The Company raised financing of $8M with an additional $8M tied to milestones for aggregate proceeds of $16M gross priced at market per Nasdaq rules.
The stock soared with the announcement, according to media reports.
This private placement is expected to close on or about February 21, 2024.
Biofrontera intends to use the upfront net proceeds to fund the Company’s general business operations and ongoing activities related to expediting the development and approval of additional indications for the Company’s lead product Ameluz. The product is currently approved in conjunction with the BF-RhodoLED lamp series for the treatment of mild to moderate actinic keratosis on the face and scalp (AK). The Company agreed to appoint up to two directors nominated by the lead investor to the board of directors of the Company.

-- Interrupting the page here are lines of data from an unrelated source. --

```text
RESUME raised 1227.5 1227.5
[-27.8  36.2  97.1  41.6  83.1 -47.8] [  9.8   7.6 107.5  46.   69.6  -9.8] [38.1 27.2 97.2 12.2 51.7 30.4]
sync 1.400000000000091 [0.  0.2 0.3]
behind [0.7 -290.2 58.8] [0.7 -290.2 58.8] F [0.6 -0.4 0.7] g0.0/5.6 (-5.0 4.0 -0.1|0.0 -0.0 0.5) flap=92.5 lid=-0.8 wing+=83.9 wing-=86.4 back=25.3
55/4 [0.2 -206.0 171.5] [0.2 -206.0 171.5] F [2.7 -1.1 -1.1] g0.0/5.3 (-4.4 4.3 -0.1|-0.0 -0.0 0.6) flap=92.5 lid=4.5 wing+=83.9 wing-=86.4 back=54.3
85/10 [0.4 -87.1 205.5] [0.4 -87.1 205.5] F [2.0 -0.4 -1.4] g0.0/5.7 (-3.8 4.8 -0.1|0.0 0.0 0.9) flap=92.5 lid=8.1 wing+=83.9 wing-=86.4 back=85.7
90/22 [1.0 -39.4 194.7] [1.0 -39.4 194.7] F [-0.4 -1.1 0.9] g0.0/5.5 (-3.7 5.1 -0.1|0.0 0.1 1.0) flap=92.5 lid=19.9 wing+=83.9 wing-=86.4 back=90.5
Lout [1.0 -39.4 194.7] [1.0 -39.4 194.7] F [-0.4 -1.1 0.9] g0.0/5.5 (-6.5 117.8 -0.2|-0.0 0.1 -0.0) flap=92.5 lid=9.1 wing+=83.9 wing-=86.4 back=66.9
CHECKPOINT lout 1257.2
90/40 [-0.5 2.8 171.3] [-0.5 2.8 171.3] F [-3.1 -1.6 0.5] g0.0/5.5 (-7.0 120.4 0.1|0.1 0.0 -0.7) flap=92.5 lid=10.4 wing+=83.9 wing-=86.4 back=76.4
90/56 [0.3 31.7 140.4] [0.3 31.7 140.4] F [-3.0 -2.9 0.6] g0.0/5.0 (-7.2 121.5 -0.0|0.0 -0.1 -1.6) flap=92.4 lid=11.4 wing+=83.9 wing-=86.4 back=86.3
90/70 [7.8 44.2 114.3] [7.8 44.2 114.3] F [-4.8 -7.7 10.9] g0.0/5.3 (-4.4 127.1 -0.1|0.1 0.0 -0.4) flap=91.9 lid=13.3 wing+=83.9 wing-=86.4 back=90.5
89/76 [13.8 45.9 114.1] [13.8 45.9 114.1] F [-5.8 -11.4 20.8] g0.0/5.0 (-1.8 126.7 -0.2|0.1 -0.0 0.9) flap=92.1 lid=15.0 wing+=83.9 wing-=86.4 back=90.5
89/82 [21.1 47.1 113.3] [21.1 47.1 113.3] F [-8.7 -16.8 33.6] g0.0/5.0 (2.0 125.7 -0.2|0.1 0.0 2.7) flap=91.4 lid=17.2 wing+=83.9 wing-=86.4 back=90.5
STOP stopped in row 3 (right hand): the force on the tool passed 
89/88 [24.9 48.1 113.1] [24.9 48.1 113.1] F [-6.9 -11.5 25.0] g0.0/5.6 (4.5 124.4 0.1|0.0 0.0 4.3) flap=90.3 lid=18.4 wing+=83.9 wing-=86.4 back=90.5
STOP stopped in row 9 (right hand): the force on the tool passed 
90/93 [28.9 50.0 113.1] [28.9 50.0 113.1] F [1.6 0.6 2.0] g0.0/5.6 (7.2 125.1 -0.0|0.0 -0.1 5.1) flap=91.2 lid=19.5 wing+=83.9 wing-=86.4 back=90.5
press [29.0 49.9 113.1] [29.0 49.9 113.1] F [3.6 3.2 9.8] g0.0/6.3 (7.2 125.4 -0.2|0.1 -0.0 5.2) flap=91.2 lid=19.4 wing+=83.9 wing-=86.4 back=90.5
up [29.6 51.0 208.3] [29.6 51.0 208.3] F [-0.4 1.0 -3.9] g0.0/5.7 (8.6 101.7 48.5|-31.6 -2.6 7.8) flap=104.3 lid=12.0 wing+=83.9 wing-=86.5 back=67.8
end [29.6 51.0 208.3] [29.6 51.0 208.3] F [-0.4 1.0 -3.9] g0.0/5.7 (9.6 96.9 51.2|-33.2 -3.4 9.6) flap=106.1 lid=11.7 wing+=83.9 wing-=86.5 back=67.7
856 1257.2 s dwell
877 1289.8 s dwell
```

In related news, Biofrontera AG announced a significant restructuring of its agreements with its former parent company, Biofrontera AG. With immediate effect, the transfer price of Ameluz will be reduced from 50% to 25% for all purchases in 2024 and 2025.
Starting on January 1, 2026, until 2032 there will be stepwise increases in the transfer price from 25% to 35% for sales related to actinic keratosis and, if approved by the U.S Food and Drug Administration (FDA), basal cell carcinoma and squamous cell carcinoma. The transfer price for sales related to acne, another indication currently in development, will remain at 25% indefinitely. The transfer price covers the cost of goods, royalties on sales, and services including all regulatory efforts, agency fees, pharmacovigilance, and patent administration.
Additionally, effective June 1, the Company will take control of all clinical trials with Ameluz in the US. The reduced LSA transfer price will allow the Company to finance such R&D activities and continue our commercial growth trajectory.
“This amendment provides significant value in both the short and long term. In the short term, we will be paying half of what we had paid in the past for product. In the long term, controlling US clinical trials will enable us to better manage costs and ensure efficiency, which we believe will lead to new indications in the label and increased revenue sooner,” says Hermann Luebbert, Chief Executive Officer and Chairman of Biofrontera Inc., in a news release.
“We believe that the renegotiated terms along with the capital committed in our simultaneous financing accelerate and could be sufficient for the company achieving profitability in 2025. This will be further supported by the potential label change of Ameluz for the use of up to three tubes per treatment currently under review by the FDA with a user fee goal of October 4, 2024.”